Question 4 [14 marks] — Separable DE → Ellipse

4(a) — Solve separable DE [3]

Step 1: Rearrange to separate variables:

$$\frac{dy}{dx} = -\frac{9x}{4y}$$ $$4y,dy = -9x,dx$$

Step 2: Integrate: $$\int 4y,dy = -\int 9x,dx$$ $$2y^2 = -\frac{9}{2}x^2 + C$$

Step 3: Multiply by 2: $$4y^2 = -9x^2 + 2C$$ $$9x^2 + 4y^2 = 2C$$

Let $K = 2C$: $\boxed{9x^2 + 4y^2 = K}$ (general solution).

Key reasoning: The integration constant is named differently at each step — what matters is that $9x^2 + 4y^2$ equals a constant. This already looks like an ellipse.

4(b) — Find particular solution [3]

Step 1: Apply $y(2) = 0$: $$9(2)^2 + 4(0)^2 = K \Rightarrow K = 36$$

$$9x^2 + 4y^2 = 36$$

Step 2: Divide by 36: $$\boxed{\frac{x^2}{4} + \frac{y^2}{9} = 1}$$

4(c) — Identify ellipse features [4]

Step 1: Compare with standard form:

$\frac{x^2}{a^2} + \frac{y^2}{b^2} = 1$ with $a^2 = 4$, $b^2 = 9$
$a = 2$, $b = 3$
Since $b > a$, this is a vertical ellipse (major axis along $y$)

Step 2: Compute features:

Centre: $(0, 0)$
Vertices: $(0, \pm 3)$
For vertical ellipse: $c^2 = b^2 - a^2 = 9 - 4 = 5$
$c = \sqrt{5}$
Foci: $(0, \pm\sqrt{5})$

Final: $\boxed{\text{Centre }(0,0),\ \text{Vertices }(0,\pm3),\ \text{Foci }(0,\pm\sqrt{5})}$

Traps & Tips:

⚠️ Trap: For a vertical ellipse, $c^2 = b^2 - a^2$, not $a^2 - b^2$. The larger denominator gives $b$.
⚠️ Trap: Foci are on the major axis. Since $y$ has the larger denominator, foci are at $(0, \pm c)$ not $(\pm c, 0)$.
💡 The equation came from a DE — always check if your solution actually satisfies the DE and the IC.
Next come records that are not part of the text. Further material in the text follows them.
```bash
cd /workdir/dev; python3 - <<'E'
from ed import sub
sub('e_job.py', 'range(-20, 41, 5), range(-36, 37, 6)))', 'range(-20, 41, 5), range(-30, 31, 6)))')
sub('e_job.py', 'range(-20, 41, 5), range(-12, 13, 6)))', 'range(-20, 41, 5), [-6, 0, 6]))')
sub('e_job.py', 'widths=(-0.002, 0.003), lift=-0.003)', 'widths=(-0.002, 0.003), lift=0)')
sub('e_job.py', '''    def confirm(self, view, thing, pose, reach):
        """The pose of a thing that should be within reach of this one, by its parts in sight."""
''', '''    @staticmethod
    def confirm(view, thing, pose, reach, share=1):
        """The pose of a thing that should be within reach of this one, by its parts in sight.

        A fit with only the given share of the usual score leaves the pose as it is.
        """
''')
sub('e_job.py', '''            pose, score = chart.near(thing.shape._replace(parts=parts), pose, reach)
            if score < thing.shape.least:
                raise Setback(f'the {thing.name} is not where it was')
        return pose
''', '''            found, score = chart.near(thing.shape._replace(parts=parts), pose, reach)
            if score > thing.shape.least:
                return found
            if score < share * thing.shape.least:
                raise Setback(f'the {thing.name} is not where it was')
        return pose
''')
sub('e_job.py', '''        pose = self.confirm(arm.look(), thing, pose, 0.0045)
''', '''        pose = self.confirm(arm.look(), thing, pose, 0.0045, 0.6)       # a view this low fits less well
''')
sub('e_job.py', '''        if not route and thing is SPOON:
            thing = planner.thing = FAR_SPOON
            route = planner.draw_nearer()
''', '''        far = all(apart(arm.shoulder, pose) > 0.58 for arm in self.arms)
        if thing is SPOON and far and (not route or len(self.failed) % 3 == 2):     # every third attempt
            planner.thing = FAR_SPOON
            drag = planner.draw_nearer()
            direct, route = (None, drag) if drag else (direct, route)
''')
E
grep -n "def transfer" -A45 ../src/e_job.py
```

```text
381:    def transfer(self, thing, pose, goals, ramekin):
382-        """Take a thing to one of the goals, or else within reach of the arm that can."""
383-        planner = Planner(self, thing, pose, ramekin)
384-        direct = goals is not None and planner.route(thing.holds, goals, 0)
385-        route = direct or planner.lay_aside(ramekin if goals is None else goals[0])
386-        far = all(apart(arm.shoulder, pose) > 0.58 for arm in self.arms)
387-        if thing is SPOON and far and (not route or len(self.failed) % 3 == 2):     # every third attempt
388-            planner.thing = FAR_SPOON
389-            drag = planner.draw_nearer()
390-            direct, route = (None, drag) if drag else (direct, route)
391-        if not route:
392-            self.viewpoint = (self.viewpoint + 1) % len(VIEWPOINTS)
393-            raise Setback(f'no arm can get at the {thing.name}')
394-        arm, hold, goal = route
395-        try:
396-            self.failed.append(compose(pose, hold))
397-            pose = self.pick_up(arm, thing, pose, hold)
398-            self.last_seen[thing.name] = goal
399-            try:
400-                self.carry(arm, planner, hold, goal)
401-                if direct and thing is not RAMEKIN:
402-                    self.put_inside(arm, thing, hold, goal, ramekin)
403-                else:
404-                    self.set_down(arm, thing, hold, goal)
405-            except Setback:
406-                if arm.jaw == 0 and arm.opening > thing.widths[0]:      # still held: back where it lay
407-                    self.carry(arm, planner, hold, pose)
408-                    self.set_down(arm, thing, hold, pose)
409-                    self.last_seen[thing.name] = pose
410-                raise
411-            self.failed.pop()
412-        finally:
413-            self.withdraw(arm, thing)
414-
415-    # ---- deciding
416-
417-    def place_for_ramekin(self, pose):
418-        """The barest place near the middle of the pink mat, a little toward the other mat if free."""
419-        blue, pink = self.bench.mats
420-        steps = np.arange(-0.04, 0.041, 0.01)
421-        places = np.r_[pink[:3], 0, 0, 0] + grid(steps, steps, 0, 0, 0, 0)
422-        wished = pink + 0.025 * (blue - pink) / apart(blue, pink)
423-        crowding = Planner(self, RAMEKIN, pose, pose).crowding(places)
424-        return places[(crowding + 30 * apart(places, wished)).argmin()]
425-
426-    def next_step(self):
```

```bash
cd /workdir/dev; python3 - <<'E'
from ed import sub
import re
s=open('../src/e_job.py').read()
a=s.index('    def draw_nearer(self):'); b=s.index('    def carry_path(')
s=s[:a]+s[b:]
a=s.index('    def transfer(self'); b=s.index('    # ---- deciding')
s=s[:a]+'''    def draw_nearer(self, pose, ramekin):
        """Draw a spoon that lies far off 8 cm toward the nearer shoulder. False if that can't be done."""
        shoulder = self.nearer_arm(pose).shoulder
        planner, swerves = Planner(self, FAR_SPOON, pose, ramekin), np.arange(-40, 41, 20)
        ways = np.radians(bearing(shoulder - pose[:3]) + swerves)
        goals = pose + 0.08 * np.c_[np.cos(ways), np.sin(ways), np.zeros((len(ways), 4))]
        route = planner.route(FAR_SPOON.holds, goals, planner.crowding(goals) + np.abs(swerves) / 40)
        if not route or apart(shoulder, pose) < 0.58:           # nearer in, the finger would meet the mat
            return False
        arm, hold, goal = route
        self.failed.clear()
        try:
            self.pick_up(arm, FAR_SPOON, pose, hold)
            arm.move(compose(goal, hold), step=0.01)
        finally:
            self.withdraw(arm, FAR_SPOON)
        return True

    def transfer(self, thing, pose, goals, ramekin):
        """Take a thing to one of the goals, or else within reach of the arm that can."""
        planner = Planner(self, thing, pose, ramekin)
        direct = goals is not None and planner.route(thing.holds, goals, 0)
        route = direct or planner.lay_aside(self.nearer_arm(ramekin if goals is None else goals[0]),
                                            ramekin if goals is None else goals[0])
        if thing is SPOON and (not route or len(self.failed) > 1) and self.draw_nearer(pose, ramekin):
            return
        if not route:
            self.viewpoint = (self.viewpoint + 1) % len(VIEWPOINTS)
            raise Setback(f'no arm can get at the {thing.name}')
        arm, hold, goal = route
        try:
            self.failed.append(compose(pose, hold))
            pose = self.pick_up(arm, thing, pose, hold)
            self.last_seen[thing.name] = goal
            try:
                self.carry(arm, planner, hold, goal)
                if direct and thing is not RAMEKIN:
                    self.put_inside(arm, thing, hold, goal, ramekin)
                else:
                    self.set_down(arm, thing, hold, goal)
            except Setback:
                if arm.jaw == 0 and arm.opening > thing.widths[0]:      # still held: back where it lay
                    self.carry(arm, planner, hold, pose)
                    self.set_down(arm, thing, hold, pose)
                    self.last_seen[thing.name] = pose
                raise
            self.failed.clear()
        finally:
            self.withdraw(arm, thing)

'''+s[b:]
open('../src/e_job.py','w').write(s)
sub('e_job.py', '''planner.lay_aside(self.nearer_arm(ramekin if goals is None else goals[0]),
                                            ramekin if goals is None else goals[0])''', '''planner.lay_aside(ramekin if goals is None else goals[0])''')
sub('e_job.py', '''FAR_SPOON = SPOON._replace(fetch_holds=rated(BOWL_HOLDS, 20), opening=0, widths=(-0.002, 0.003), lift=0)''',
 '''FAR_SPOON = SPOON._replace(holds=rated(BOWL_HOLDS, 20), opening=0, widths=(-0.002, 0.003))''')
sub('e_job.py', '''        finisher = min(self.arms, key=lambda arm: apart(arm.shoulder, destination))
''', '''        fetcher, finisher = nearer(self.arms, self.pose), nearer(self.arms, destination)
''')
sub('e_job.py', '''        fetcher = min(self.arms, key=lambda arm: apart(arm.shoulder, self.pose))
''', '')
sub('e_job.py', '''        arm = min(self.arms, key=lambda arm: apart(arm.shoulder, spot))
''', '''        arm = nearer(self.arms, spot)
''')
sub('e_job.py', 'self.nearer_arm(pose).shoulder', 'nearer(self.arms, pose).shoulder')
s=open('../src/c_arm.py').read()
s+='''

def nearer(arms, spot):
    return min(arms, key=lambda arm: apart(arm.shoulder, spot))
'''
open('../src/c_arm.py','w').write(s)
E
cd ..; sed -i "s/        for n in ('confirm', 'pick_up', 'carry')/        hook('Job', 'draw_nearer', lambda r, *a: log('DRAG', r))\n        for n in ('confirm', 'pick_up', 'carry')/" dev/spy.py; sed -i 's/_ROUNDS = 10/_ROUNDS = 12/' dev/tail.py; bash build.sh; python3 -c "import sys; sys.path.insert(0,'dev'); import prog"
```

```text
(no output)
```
4(d) — Tangent at a point [4]

Step 1: Verify the point lies on the curve ($9x^2 + 4y^2 = 36$): $$9\left(\frac{16}{9}\right) + 4(5) = 16 + 20 = 36 \quad\checkmark$$

Step 2: Find the gradient at this point using the DE: $$\left.\frac{dy}{dx}\right|_{(4/3, \sqrt{5})} = -\frac{9(4/3)}{4\sqrt{5}} = -\frac{12}{4\sqrt{5}} = -\frac{3}{\sqrt{5}}$$

Step 3: Equation of tangent line using point-slope form $y - y_0 = m(x - x_0)$: $$y - \sqrt{5} = -\frac{3}{\sqrt{5}}\left(x - \frac{4}{3}\right)$$

Step 4: Simplify: $$y = -\frac{3}{\sqrt{5}}x + \frac{4}{\sqrt{5}} + \sqrt{5}$$ $$y = -\frac{3}{\sqrt{5}}x + \frac{4}{\sqrt{5}} + \frac{5}{\sqrt{5}}$$ $$\boxed{y = -\frac{3}{\sqrt{5}}x + \frac{9}{\sqrt{5}}}$$

Alternative method: Implicit differentiation of $9x^2 + 4y^2 = 36$: $$18x + 8y\frac{dy}{dx} = 0 \Rightarrow \frac{dy}{dx} = -\frac{9x}{4y}$$ Same result. ✓

Traps & Tips:

⚠️ Trap: Not verifying the point lies on the curve first. If the point isn't on the curve, the tangent doesn't exist.
⚠️ Trap: Rationalizing: $\frac{9}{\sqrt{5}} = \frac{9\sqrt{5}}{5}$ is often preferred in final answers.
💡 Check: The gradient is negative (point is in Q1 with positive $x$, positive $y$), which makes sense for an ellipse.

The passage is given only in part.